President Donald Trump went to Lima, Ohio, on Wednesday and casting aside rare censure from Republican lawmakers, he dedicated almost five minutes of his speech aiming new blasts of attacks at the late John McCain. It was his feud with the late senator that seemed to be in his mind not his economic promises, although he managed to squeeze a few lines about his economics in the true nature of a tabloid character and giving misleading information on the manufacturing jobs.
President Trump has shifted target –not a wall apparently. His recent Twitter attacks have chiefly landed on George Conway, the husband of his advisor Kellyanne Conway and the late Senator John McCain.
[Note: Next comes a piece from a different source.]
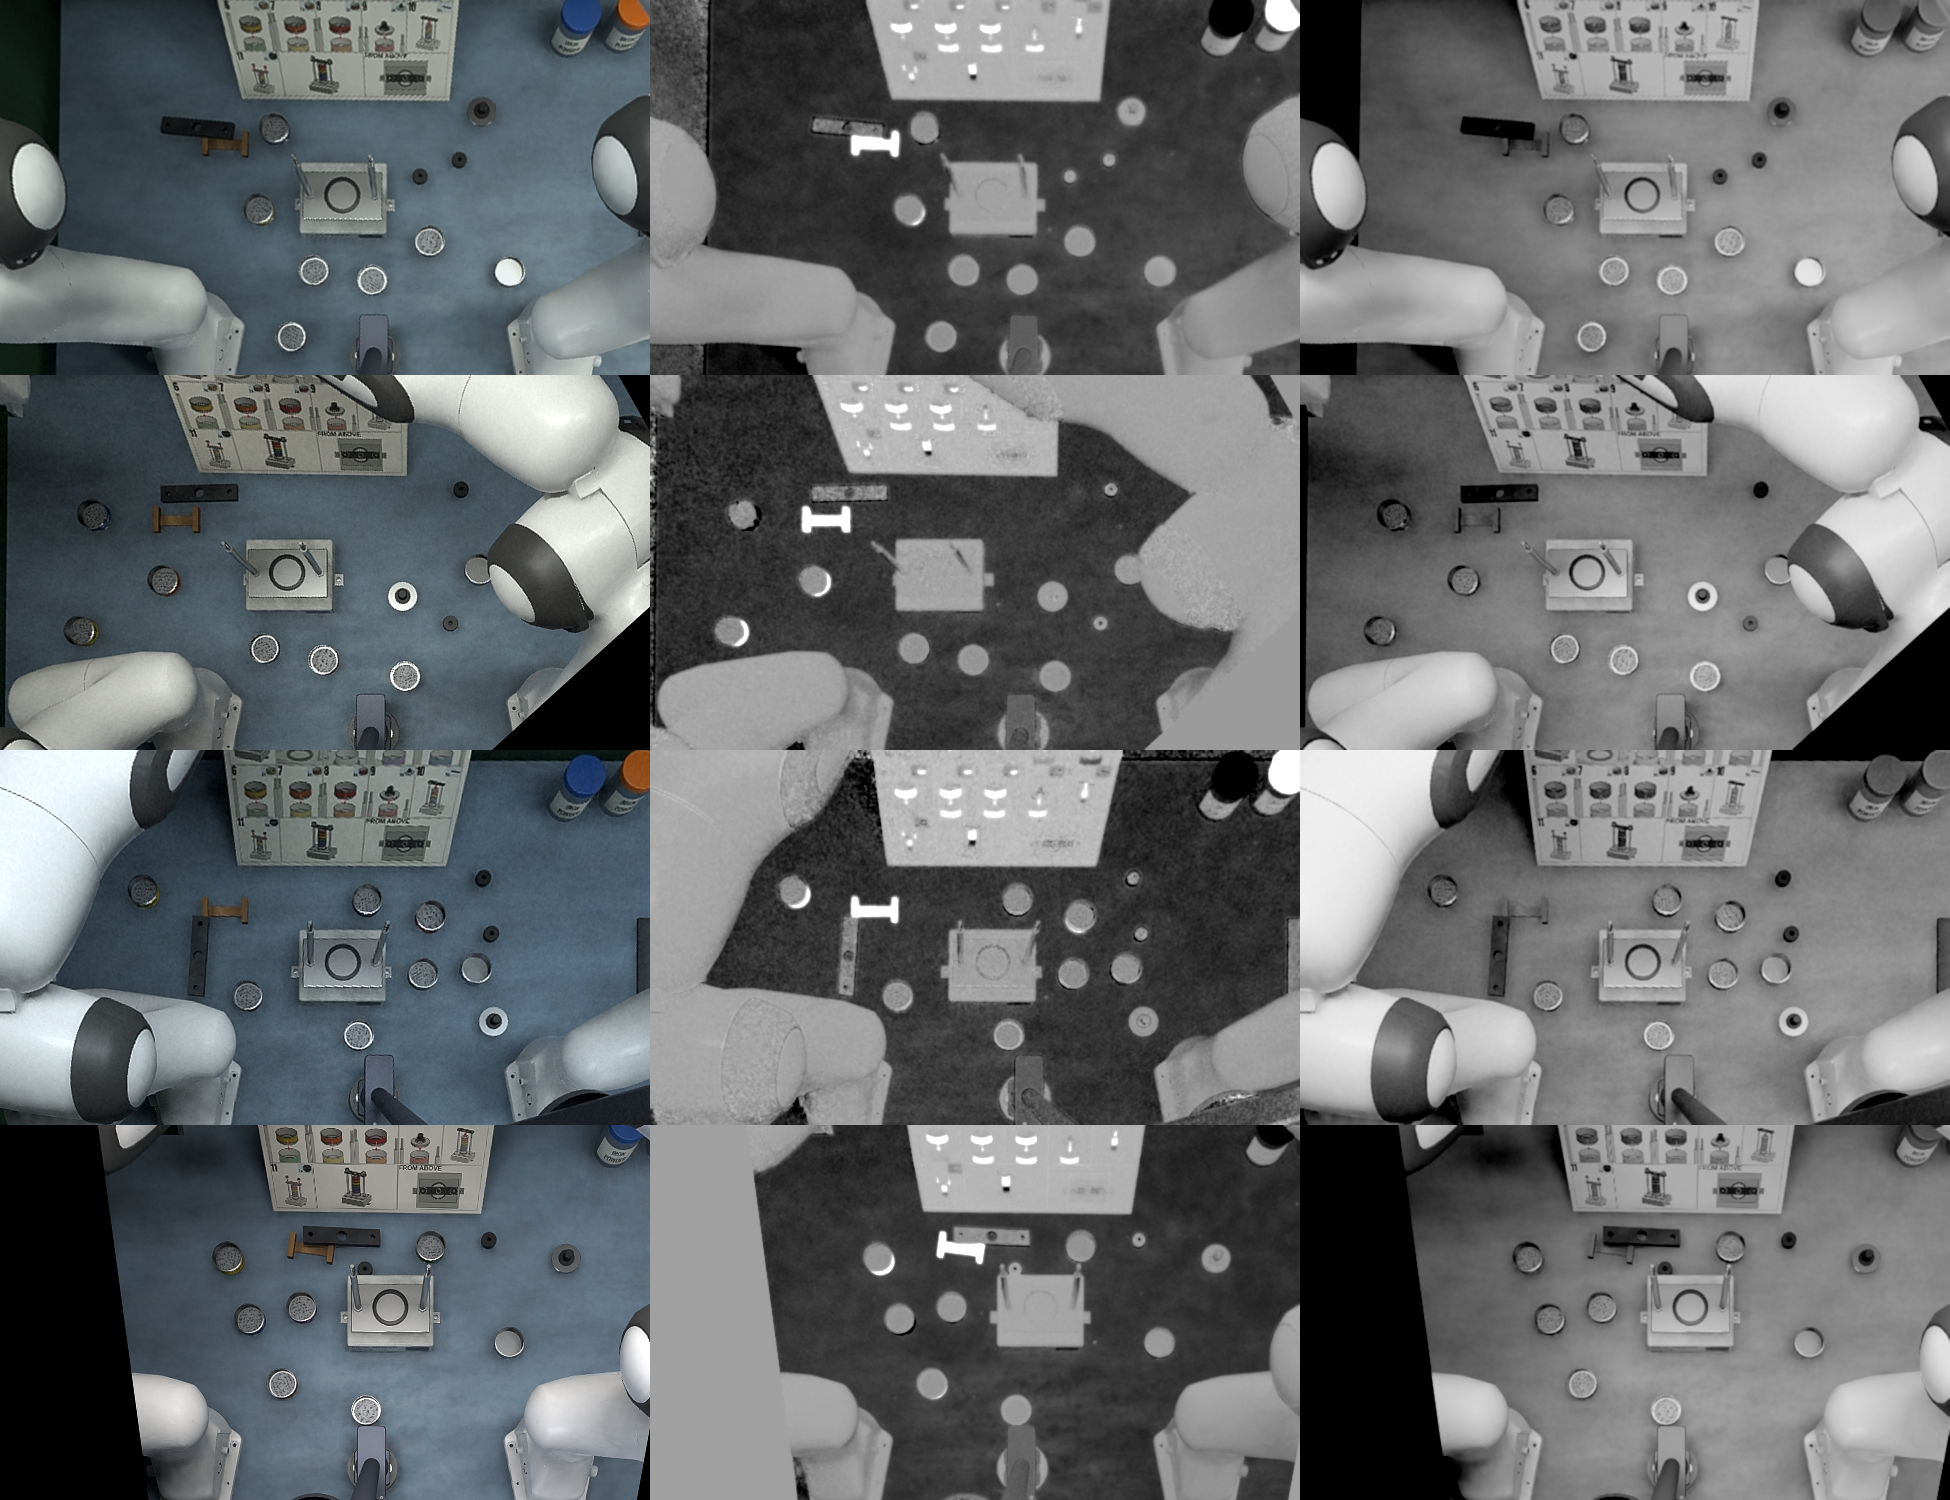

Some republicans have thrown scanted messages against Trump’s unnecessary assaults on McCain with a lone GOP Senator denouncing Trump, Sen. Johnny Isakson (R-GA):
“I just want to lay it on the line, that the country deserves better,” Isakson said. “The McCain family deserves better, I don’t care if he’s president of United States, owns all the real estate in New York, or is building the greatest immigration system in the world.”
Sen. Mitt Romney waded in President Trump’s attacks to John McCain, who he called an “honorable” and “courageous” man, writing on Twitter:
“I can’t understand why the President would, once again, disparage a man as exemplary as my friend John McCain: heroic, courageous, patriotic, honorable, self-effacing, self-sacrificing, empathetic, and driven by duty to family, country, and God.”
Of course, Sen. Mitt Romney, as many in the Republican Party, can’t seem to understand —now— because they —now— are also part of an enabling GOP that continues to choose to stand with a president who doesn’t reflect the values John McCain helped build in this country. As a Republican, John McCain also wanted to repeal Obamacare, but he only voted against his party because of the way it [the skinny repeal] was handled, just with the sole purpose to give the president a victory. If alive, most likely McCain would have voted along with the other 12 GOP Senators (of which Sen. Mitt Romney was not one) who supported an effort by Congress to block the emergency declaration Trump had used to circumvent lawmakers as he tried to shake loose funds for his long-promised wall along the U.S.-Mexico border.
But a simple statement can help Mitt Romney understand the tabloid character Trump is:
As president, Trump is disconnected from reality and says things he wants to say, in the moment he wants to say it, and at times what he says doesn’t particularly have meaning, but it is a continuation of a need to talk about himself.
And that has consequences because Donald Trump is currently the President of the United States and whatever he says —or tweets— the press must take him seriously, not as they’d take a tabloid character.
So must do all senators.
And as to the president, manufacturing jobs are not coming back in record numbers. Manufacturing jobs have increased lightly but not necessarily due to this administration’s policies and voters in Ohio might be feeling that because a poll from POLITICO/Morning Consult shows that Donald Trump’s net approval job in Ohio has fallen by 19 points since he took office in January 2017. Might that be due to the fact that manufacturing jobs are still leaving Ohio, like in the case of Lordstown where a General Motors plant is shutting down this month, leaving 1,600 without jobs.
The Federal Reserve Chairman has given a much less optimistic forecast than what the president and the White House keep saying. Data collected since September 2018 shows that growth is slowing more than expected and while conditions have been eased, they remain less supportive of growth than what they used to be during 2018.
But what would a tabloid character say?